Labor

Os checos não usam a Amazon, mas a Amazon usa os checos

Quando é confrontada com protestos e sindicalização, a solução da Amazon é transferir a produção para outro lugar.
A Amazon não tem um website para a República Checa, mas montou um centro de distribuição nesse país para processar os pedidos dos seus clientes alemães. O local foi criado em resposta aos protestos dos trabalhadores de logística alemães, e hoje os seus colegas checos ganham a metade do salário.

A pandemia de 2020 trouxe um crescimento recorde para a Amazon. O terceiro trimestre, por exemplo, foi o seu mais lucrativo até hoje - anunciou um aumento de 37% nas vendas, em comparação com o mesmo período no ano passado. Segundo a Forbes, a riqueza pessoal do fundador Jeff Bezos aumentou em US$ 70 bilhões entre outubro de 2019 e novembro de 2020.

Os esforços da Amazon para criar infraestrutura para tudo, das compras on-line aos serviços em nuvem, chamaram a atenção dos reguladores em Washington e Bruxelas.

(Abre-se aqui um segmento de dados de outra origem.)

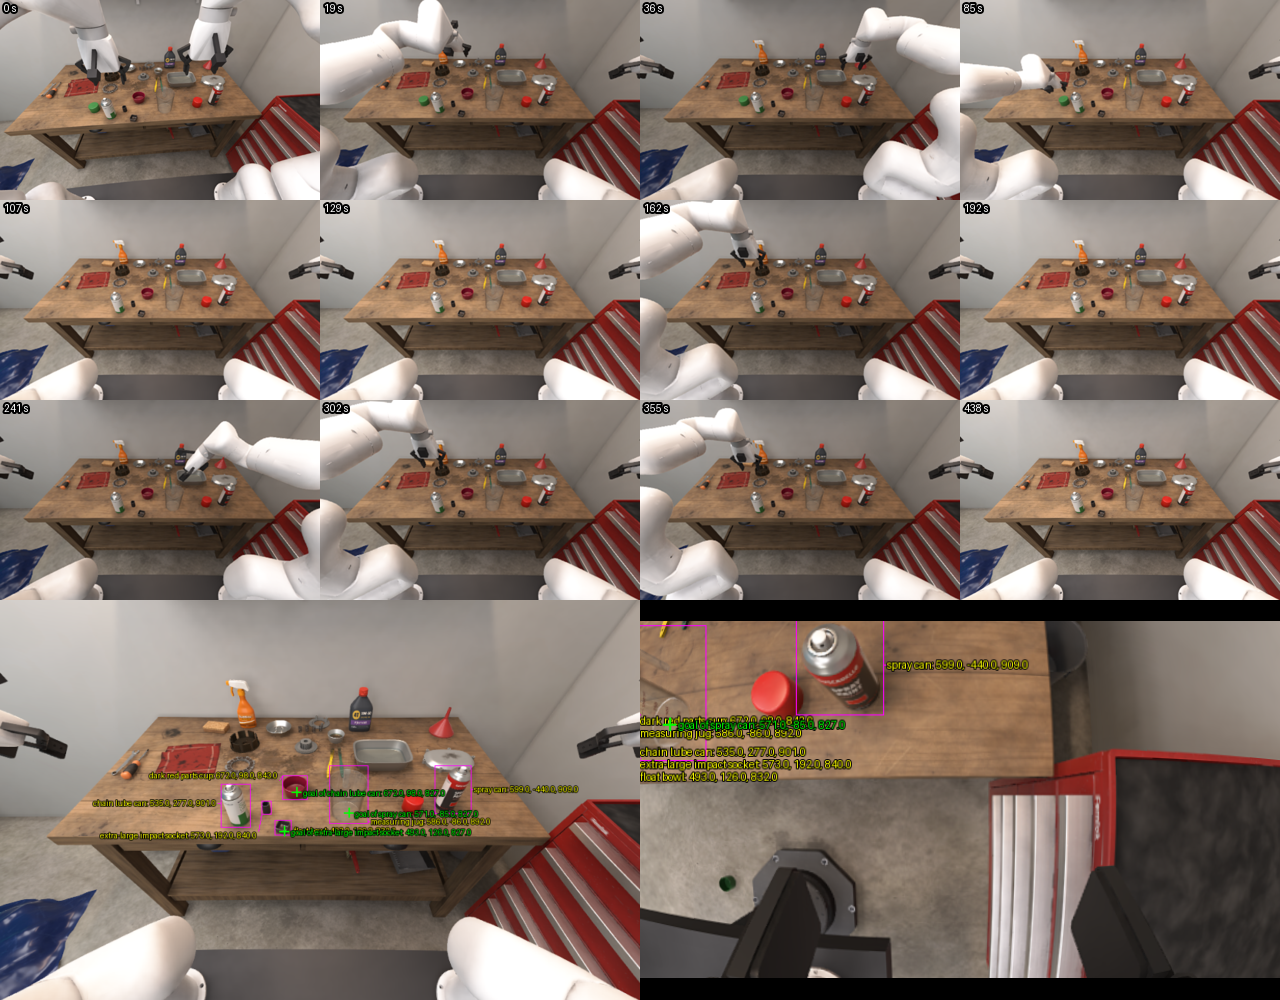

Ativistas civis apontam violações dos direitos dos funcionários, evasão fiscal, uso indevido de dados pessoais, uma grande pegada ecológica e o papel de reguladora de fato do acesso aos clientes por parte de outras empresas. Um foco de atenção veio com as greves e protestos da campanha Make Amazon Pay [A Amazon deve pagar] na Black Friday, organizada pela multinacional Uni Global Union junto com a Internacional Progressista e outros grupos.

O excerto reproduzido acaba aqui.